Раба повесил голову и побрел к дверям, шаркая дырявыми тапками. Но на пороге младший Лестрейндж обернулся и хмуро посмотрел на брата.
— Я видел тот пергамент с условиями. То есть, расшифровку. Чужаковы – это мы?
— А кто еще это может быть, скажи на милость! – съязвил Руди.
— Перестань. Я знаю, что ты не хочешь жениться на этой чокнутой, — тихо продолжал Рабастан, – и что без свадьбы не будешь тут хозяином. Рудольф, это бред.
— Какой ты, однако, догадливый, — огрызнулся Лестрейндж, глядя в темное окно.
— Ты не обязан этого делать. Раз так, давай просто уедем отсюда.
— Куда – в Дурмштранг? – грустно улыбнулся Родольфус.
— Неважно, хоть к драклам на рога! – оживился Рабастан. – Можно перебраться во Францию, или разыскать маминых родственников, или…

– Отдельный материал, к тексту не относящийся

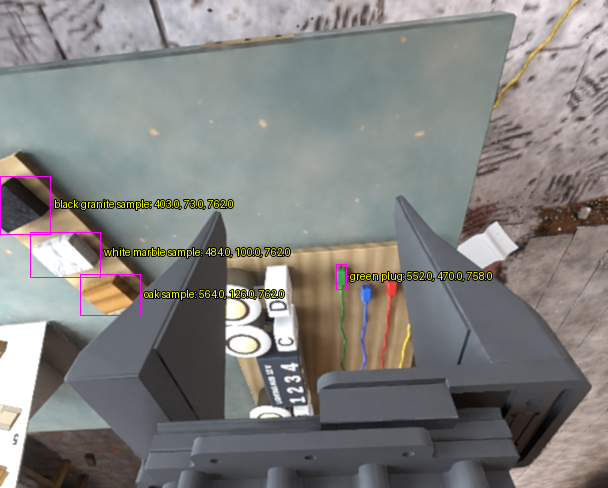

— Нет, — строго оборвал брата Руди, — я не дурак, чтобы отказываться от собственного замка. И не трус, чтобы улепетывать. К тому же, все равно ничего не выйдет – не забывай, кто я теперь, — Лестрейндж многозначительно одернул левый рукав пижамы.
— Тогда… – задумался мальчик. – Тогда давай я женюсь на Белле! Что ты ржешь – не сейчас, конечно, лет через десять…
— Так она и будет тебя дожидаться! – расхохотался старший брат. – Ох, Раба, мастер ты чушь молоть! Иди спать, ей–Мерлин!
— А ты на меня больше не сердишься? – спросил ободренный Рабастан.
— Непременно рассержусь, если ты не сгинешь отсюда через три секунды. Раз, два… – младший Лестрейндж рассмеялся и шмыгнул за дверь.
Снова оказавшись в одиночестве, Родольфус с удивлением заметил, что мрачное настроение будто улетучилось. Снегопад прекратился, среди редких облаков сиял тонкий серп месяца. Руди подошел к стрельчатому окну и, словно впервые, увидел побелевшие стройные сосны, черные камни возле ворот и простиравшийся до темного горизонта белоснежный пляж. У Лестрейнджа защипало в глазах; он постоял еще минуту, опираясь о подоконник, и задернул тяжелые шторы. Потом зажег новые свечи в канделябре Рабастана, сел за стол и написал письмо будущему тестю.